If things would just slow down and let me pass out i’d be okay.. if i dont get sleep soon.. i’m going to end up in teh one place I dont want to end up. The mental ward.. I can’t keep on like this.. On teh way to the kids drs office on friday.. I got lost.. I’ve been there 10,000 times.. I know how to get there.. I knew where I was going but suddenly.. NOTHING looked familiar and I got scared and started freaking out.. It took me a few minutes to realize I was where I needed to be.. But i couldnt seem to accept that everything was okay.. So I cant do this anymore.. They have to fix this and they have to fix it soon before I go postal..
Be back to “normal” soon.. I promise..
Desperately needing sleep!!!!!!!!!!!!!!!!!!!!
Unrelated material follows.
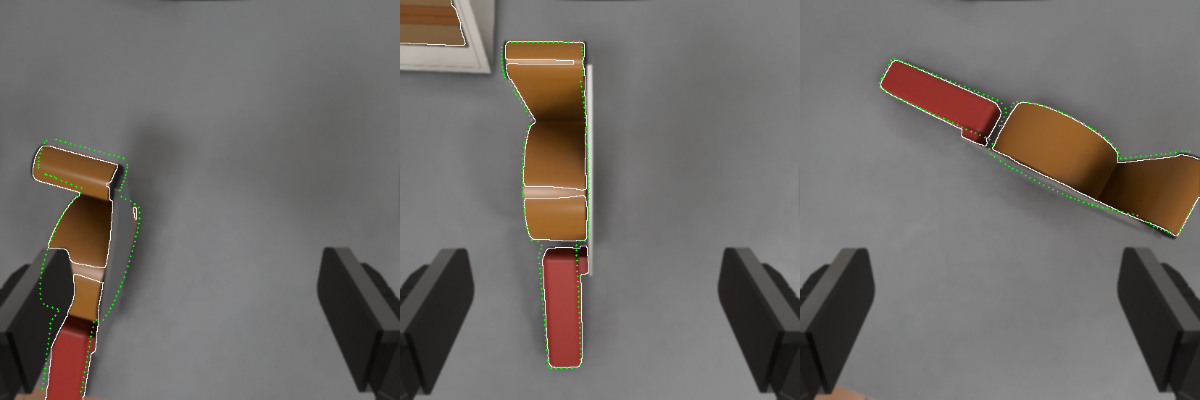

hi there. wow, that’s tough what you’re going through. it’s terrible that you went to the doctor and did not get any help. when i feel that way i can call my pdoc and leave an urgent message with him and he will get me in his office right away and prescribe something if i don’t already have it. i can’t remember if you’ve talked about your meds, but after you get the meds you need, i think it’s good to have a plan for such crisis/emergencies. once you have some kind of medication that helps dampen the mania, it’s good to know that when it comes on you can take a certain amount extra. that’s what i would do with my seroquel.
anyway i will be thinking of you and hoping you get some help. there’s no excuse for these people sending you elsewhere in your state of mind.
If things get too bad, go to the emergency room. You’ll get instant assistance, which is more than you’ve been able to get so far. Best of luck while you work hrough this.